No coro Notas Soltas mandam elas
Quando chega a hora de cantar em conjunto e de forma organizada, habitualmente, são as mulheres que se chegam à frente. Isso mesmo é reconhecido pelas responsáveis do Coro Notas Soltas, de Vila Franca de Xira, onde se tem sentido alguma dificuldade em recrutar vozes masculinas. Seis homens garantem os tons graves e a harmonia vocal.
Raras vezes há discussão sobre quem canta mais, se os homens ou as mulheres. O prazer de cantar abrange os dois sexos e não há distinção entre idades. Desde o pequeno rapaz que canta no chuveiro ao pai que murmura clássicos enquanto conduz. No entanto, para um cantar organizado e em grupo os homens acabam por se retrair mais. As excepções serão os corais alentejanos e as claques de futebol. Ana Paula Mendes e Fátima Rocha Santos, respectivamente maestrina e presidente do Coro Notas Soltas de Vila Franca de Xira, reconhecem a dificuldade de recrutamento de homens. “É difícil os homens entrarem para os coros, pois ou são muitos jovens e têm actividades viradas para o desporto, passear com a namorada ou então há o medo de não ser capaz. Este fenómeno não é só nosso, no estrangeiro encontramos a mesma situação”, refere Ana Mendes.
O Coro Notas Soltas de Vila Franca de Xira tem seis homens sem vergonha de cantar. Valter Passarinho canta desde os 9 anos no coro da igreja na Castanheira do Ribatejo. Aos 27 anos é o corista mais novo do Notas Soltas. Enquanto os amigos foram desistindo do canto, Valter nunca perdeu o gosto e apesar da gaguez afirma que é para continuar. “Não tenho vergonha nenhuma, sempre gostei de cantar e vou continuar. É provável que os outros tenham alguma vergonha, eu tento incentivar os meus amigos a vir, mas eles respondem que desafinam”, diz.
João Machado, 45 anos, está no Notas Soltas há dois anos. Afirma que “os homens envergonham-se e ainda não perceberam bem o funcionamento de um coro”. A estes dois juntam-se Carlos Queiroz, 37 anos, Norberto, 71 anos, José Cunha, 67 anos, e o mais velho, Gabriel, de 82 anos. São estes os responsáveis pelos sons graves do repertório do Notas Soltas que canta composições clássicas, entre elas várias peças de Fernando Lopes Graça.
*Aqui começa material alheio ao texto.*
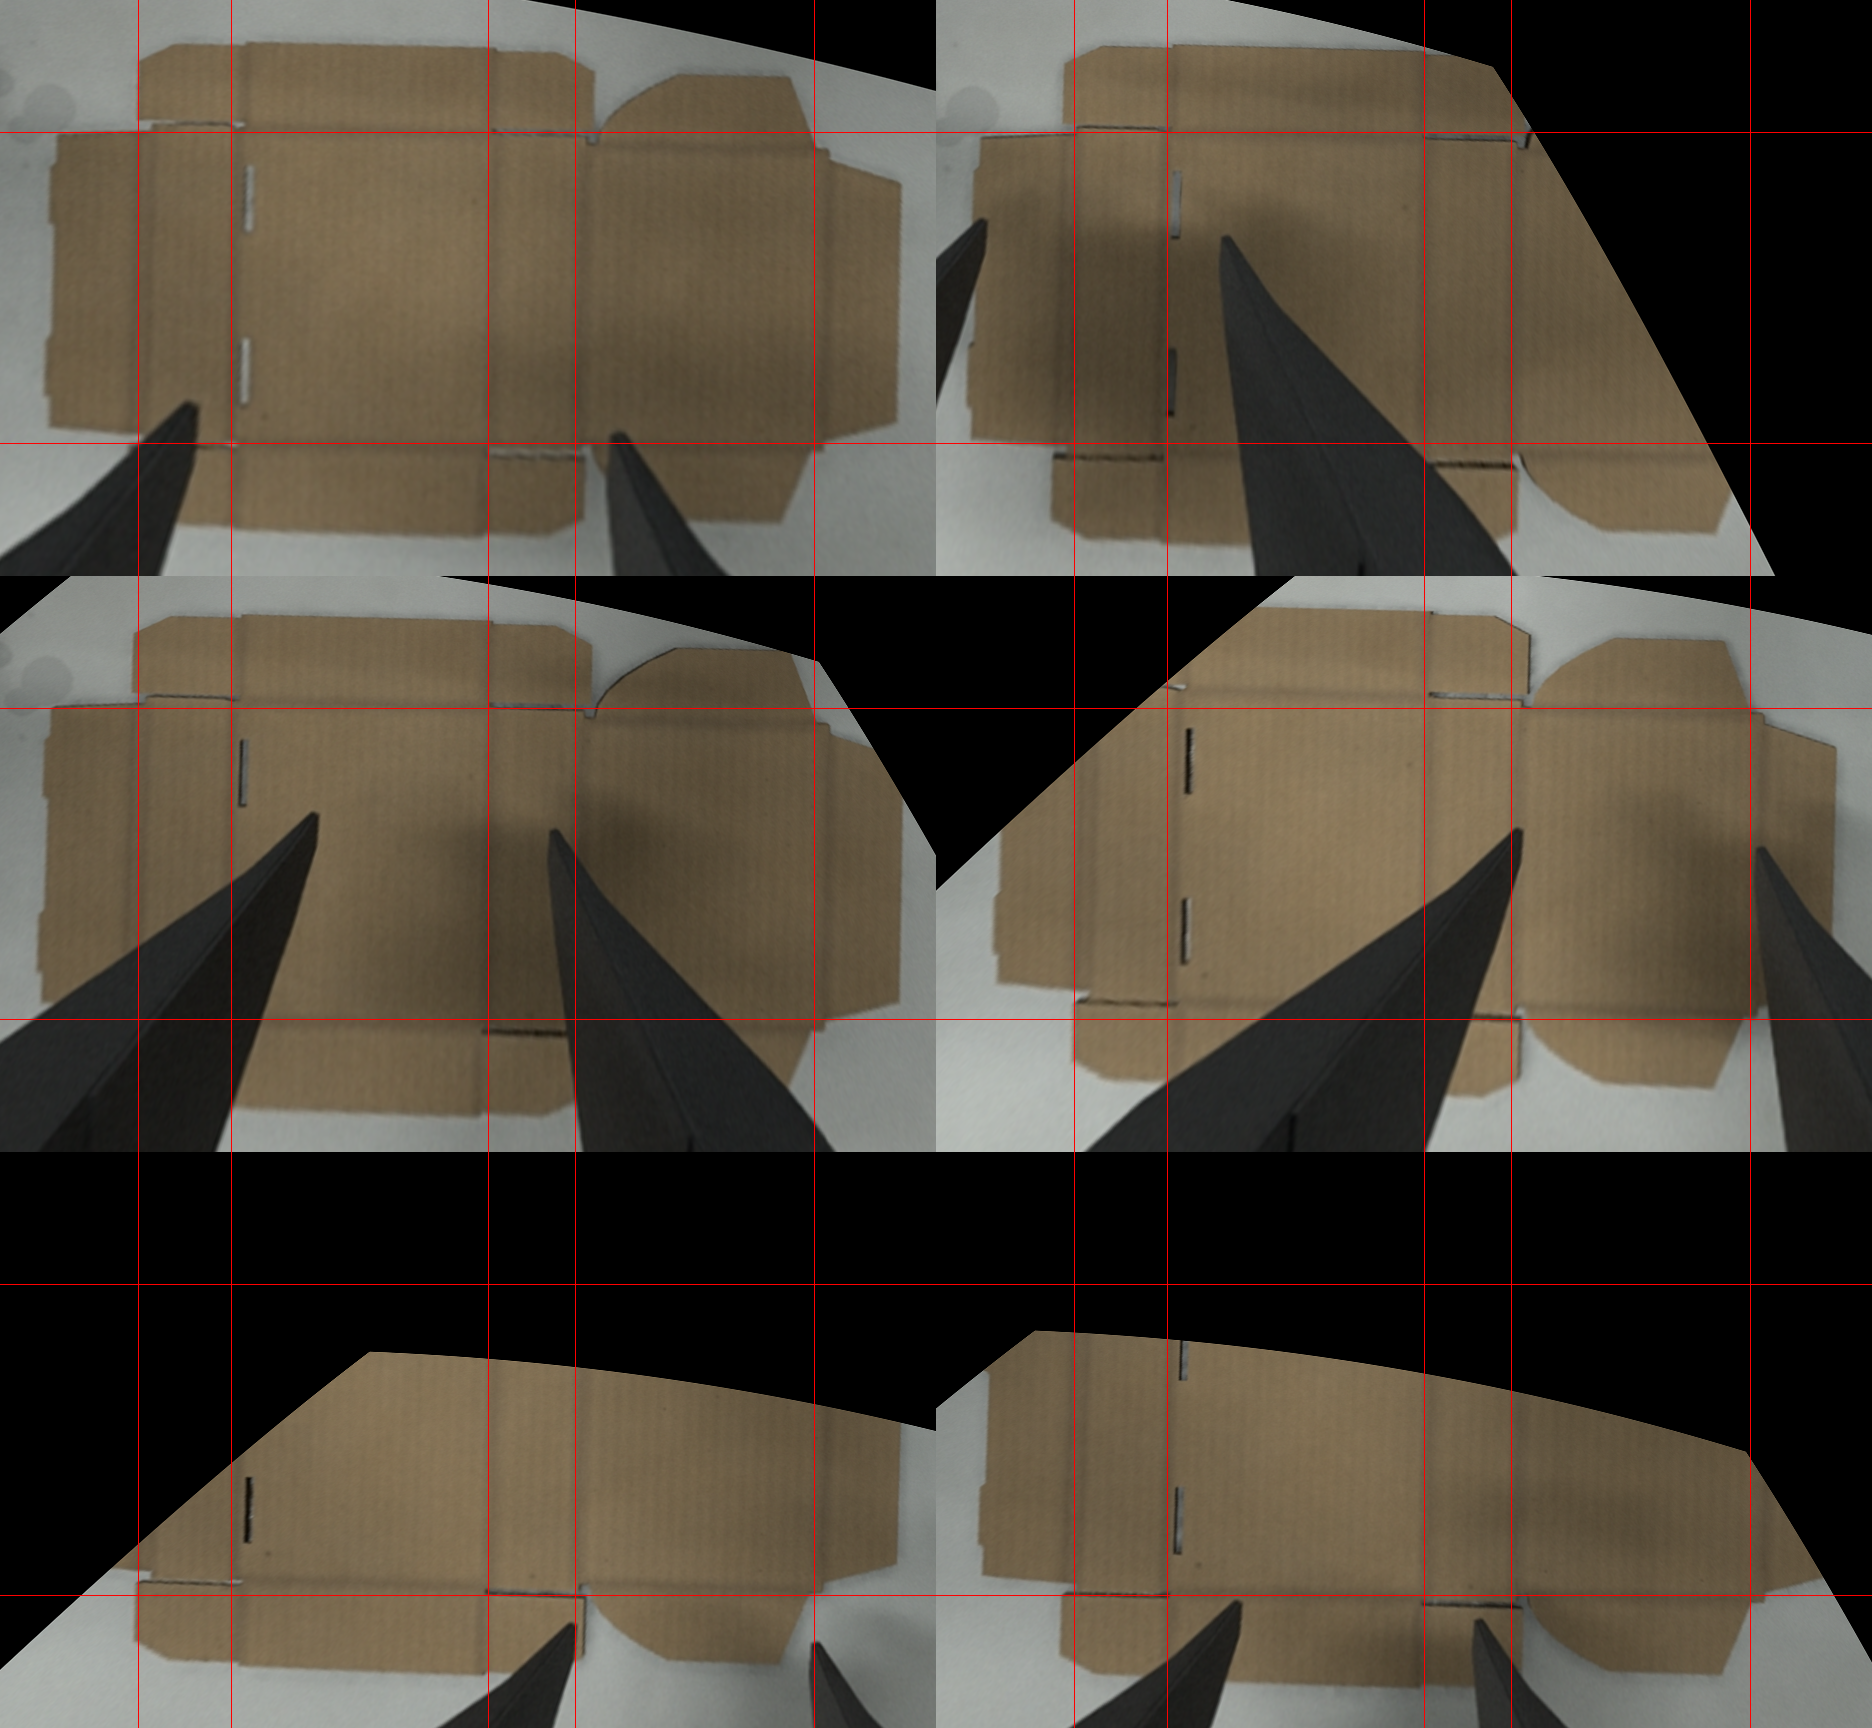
Apesar da escassez de vozes masculinas se verificar noutros coros nacionais e internacionais, a maestrina indica que os homens que tiveram educação musical estão mais propícios a integrar um coro. “As mulheres estão mais disponíveis para estas coisas, daí que o número de mulheres nos coros seja sempre maior”, refere Ana Paula Mendes. Mesmo assim, sublinha, “o Notas Soltas é um grupo estável e quando fomos actuar a Barcelona não éramos dos coros com menos homens”.
Cantar de memória
Carla Carvalho tem 37 anos e todos os domingos ensaia com o Notas Soltas, mas ao contrário dos restantes elementos não usa pautas para seguir as músicas, já que de nada valeriam. Carla é invisual e usa um gravador para aprender as músicas.
“Pego no telemóvel, gravo e vou para casa ouvir, estudar e cantar. Tenho de decorar todas as músicas do Notas Soltas mas também outras porque sou organista na igreja paroquial de Arranhó e também dou aulas na Universidade Sénior de Arruda dos Vinhos, onde toco piano”, conta Carla que é licenciada em Ciências Musicais.
Por vezes há enganos e esquecimentos. Nada que não se remedeie. “Quando estou com o coro e me engano, disfarço com os outros, vou mexendo os lábios a fingir que canto, ou espero entrar um bocado depois dos outros para ter a certeza que é a música certa. Nos outros sítios é improviso. Por vezes disfarça-se outras vezes não, e quando não é ficamos ali um bocado a curtir aquilo”, assume.